Luotian Feb 9th 2012 8:49AM
Ugh, I think cyberspace ate my comment. Anyway, the long and short of it was:
The other night my sister, our friend, and myself were running Cata. regs (trying to level our guild-- we finally dinged it up to 2 last night-- gear my new 85 enough for heroics and level their two characters). We zoned into Stonecore, my least favorite, with a healer and tank who both confessed it was their first Cata. dungeon. It was a blast walking them all through it as well as coach my sister on the priority system for her Demo. lock.
It wasn't the most efficient run I've ever had, and more than a few times I missed something important because I've never tanked/melee DPSed, but we didn't wipe and it was an awesome clean run that resulted in me walking them through...I think it's pinncale, where you fight Asaad.

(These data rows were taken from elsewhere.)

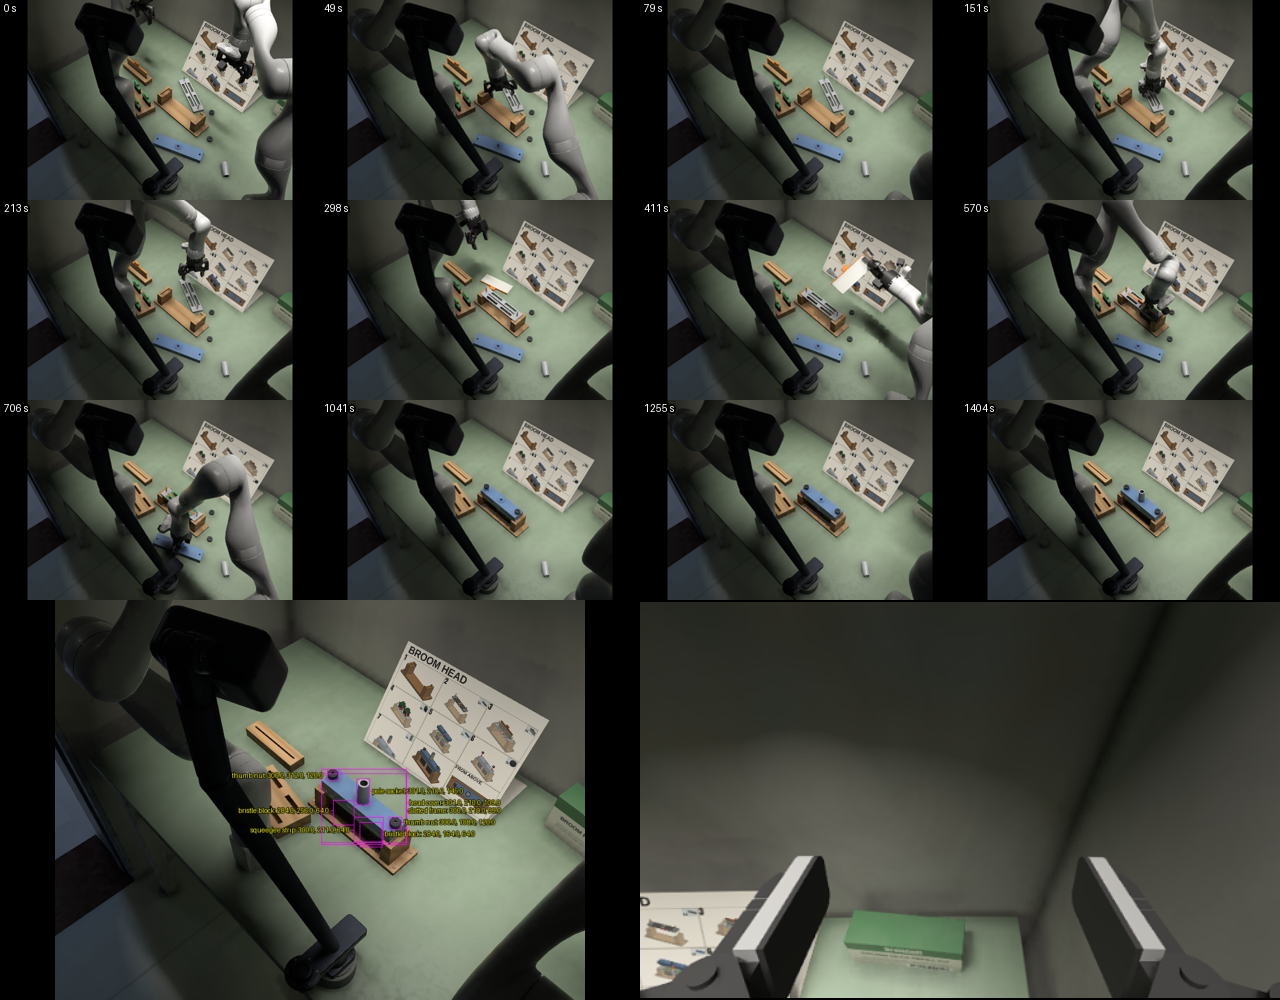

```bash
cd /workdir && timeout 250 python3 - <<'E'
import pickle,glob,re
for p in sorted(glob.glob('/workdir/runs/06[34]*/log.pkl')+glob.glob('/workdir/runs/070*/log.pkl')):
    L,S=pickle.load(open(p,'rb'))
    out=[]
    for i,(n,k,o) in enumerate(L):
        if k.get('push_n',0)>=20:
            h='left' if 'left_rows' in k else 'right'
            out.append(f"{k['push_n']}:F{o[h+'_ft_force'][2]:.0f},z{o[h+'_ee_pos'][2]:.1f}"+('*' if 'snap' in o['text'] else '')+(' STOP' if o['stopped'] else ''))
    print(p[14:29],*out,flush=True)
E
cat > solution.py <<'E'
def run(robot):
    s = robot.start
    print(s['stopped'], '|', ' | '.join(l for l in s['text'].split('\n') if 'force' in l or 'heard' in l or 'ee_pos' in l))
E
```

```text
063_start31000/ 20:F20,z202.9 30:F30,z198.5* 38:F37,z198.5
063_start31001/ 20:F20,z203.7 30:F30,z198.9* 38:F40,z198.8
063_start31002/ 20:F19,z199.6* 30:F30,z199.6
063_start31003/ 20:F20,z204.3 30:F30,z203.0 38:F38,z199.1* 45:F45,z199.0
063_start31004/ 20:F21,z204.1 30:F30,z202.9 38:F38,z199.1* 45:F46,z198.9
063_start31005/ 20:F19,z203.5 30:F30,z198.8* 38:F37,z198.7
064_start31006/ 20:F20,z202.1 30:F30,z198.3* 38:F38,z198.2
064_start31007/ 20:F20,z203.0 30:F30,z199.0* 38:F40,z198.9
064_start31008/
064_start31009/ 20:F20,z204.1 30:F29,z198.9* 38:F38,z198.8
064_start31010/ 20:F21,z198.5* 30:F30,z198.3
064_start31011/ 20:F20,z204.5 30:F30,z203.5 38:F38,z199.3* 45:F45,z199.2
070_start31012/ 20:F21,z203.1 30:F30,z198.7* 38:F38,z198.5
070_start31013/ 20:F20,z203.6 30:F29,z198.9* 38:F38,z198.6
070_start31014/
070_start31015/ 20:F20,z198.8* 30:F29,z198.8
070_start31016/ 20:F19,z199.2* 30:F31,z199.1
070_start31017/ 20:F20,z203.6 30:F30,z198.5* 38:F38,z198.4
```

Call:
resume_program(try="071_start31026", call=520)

I will confess that my macro on my lowbie tank has been met with people deliberately trying to screw me over every time I've used it (my sisters little tank hasn't met with much more success in PuGs, I'll confess, with people continuing to do things long after they've been nicely asked to stop pulling/knockbacking mobs), but that doesn't stop me from believing that if you're honest about your experience *most of the time* you'll end up with nice people that are understanding and helpful.